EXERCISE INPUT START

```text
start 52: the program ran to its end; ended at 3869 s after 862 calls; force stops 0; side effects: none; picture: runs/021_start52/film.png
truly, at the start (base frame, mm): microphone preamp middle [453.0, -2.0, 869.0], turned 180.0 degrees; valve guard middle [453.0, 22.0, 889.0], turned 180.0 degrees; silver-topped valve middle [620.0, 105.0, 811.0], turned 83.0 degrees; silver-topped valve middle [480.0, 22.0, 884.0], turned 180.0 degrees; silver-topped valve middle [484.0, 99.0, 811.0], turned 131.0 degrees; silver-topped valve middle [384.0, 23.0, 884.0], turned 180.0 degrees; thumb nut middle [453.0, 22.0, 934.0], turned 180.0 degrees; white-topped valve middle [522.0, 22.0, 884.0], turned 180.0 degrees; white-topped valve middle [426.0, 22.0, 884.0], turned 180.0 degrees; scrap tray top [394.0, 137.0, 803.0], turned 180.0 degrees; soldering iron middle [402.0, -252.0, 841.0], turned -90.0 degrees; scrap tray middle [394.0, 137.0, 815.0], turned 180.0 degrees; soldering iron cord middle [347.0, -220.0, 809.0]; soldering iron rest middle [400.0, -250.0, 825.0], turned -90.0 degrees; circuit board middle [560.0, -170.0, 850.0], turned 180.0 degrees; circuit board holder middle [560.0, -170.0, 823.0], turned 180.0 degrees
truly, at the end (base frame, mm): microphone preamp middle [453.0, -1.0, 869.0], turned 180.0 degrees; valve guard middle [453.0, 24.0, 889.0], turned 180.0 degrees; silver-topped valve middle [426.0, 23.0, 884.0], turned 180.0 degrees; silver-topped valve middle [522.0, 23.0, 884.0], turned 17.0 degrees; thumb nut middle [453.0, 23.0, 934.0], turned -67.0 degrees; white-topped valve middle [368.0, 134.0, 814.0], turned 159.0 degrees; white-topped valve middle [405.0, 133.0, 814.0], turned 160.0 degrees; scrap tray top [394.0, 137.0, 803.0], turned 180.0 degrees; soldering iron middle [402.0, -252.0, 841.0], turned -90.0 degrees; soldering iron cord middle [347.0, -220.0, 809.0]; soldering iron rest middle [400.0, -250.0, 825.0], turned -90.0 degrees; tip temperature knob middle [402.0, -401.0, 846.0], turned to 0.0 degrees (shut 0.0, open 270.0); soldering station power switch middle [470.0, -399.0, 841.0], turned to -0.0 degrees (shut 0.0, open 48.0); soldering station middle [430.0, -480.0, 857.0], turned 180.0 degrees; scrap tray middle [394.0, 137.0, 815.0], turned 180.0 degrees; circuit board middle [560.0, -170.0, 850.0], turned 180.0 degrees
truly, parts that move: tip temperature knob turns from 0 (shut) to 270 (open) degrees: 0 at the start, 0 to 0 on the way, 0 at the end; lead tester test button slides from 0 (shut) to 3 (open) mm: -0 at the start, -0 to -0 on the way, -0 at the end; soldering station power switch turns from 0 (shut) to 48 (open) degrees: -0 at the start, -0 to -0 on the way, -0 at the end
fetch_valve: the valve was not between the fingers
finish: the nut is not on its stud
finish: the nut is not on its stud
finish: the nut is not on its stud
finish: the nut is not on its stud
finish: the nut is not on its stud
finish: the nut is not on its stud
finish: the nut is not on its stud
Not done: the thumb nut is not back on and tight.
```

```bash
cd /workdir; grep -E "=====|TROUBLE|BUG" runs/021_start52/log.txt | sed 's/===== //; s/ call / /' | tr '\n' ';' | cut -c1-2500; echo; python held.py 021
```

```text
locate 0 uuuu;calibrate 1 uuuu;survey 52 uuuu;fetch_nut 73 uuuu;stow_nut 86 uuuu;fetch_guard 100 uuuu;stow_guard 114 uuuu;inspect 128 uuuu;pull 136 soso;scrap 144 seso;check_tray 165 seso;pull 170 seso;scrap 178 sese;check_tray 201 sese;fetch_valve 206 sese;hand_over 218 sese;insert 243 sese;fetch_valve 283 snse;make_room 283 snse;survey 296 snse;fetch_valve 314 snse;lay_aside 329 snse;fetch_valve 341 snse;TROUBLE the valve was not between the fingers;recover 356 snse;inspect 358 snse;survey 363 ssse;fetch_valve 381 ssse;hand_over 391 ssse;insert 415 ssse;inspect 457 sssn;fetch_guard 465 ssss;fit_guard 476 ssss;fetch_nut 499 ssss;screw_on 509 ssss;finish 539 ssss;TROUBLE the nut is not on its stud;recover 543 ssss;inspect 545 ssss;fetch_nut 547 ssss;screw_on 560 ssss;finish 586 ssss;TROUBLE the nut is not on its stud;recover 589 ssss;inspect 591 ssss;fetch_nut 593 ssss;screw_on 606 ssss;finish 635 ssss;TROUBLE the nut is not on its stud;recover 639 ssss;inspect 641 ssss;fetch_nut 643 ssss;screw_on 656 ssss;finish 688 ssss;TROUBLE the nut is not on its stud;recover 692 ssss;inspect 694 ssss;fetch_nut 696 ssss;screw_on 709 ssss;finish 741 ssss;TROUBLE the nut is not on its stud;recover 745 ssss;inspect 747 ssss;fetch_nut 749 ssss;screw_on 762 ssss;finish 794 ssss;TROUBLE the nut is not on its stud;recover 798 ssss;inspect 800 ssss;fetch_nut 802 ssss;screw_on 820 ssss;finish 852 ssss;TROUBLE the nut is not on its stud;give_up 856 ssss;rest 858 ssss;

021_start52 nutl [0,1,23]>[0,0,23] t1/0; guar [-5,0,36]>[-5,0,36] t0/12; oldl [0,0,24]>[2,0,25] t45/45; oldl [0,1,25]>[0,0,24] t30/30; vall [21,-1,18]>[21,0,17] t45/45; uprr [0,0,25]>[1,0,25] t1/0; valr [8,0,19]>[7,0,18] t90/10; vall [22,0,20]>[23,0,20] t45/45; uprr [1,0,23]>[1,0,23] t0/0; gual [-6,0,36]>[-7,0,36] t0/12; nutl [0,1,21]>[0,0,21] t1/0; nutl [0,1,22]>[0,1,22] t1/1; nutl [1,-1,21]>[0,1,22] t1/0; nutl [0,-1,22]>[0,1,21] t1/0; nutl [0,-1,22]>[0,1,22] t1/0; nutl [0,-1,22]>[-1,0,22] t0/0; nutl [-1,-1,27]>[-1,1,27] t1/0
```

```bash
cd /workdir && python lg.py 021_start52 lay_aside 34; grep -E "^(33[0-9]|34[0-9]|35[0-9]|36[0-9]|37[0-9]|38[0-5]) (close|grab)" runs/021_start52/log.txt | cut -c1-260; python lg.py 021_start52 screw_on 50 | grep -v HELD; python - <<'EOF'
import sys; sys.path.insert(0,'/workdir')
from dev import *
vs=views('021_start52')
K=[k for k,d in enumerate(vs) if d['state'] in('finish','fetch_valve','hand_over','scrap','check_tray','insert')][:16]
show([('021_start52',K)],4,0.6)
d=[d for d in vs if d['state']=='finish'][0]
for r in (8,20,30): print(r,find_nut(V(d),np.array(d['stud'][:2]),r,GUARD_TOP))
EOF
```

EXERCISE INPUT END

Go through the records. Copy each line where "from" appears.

truly, parts that move: tip temperature knob turns from 0 (shut) to 270 (open) degrees: 0 at the start, 0 to 0 on the way, 0 at the end; lead tester test button slides from 0 (shut) to 3 (open) mm: -0 at the start, -0 to -0 on the way, -0 at the end; soldering station power switch turns from 0 (shut) to 48 (open) degrees: -0 at the start, -0 to -0 on the way, -0 at the end
from dev import *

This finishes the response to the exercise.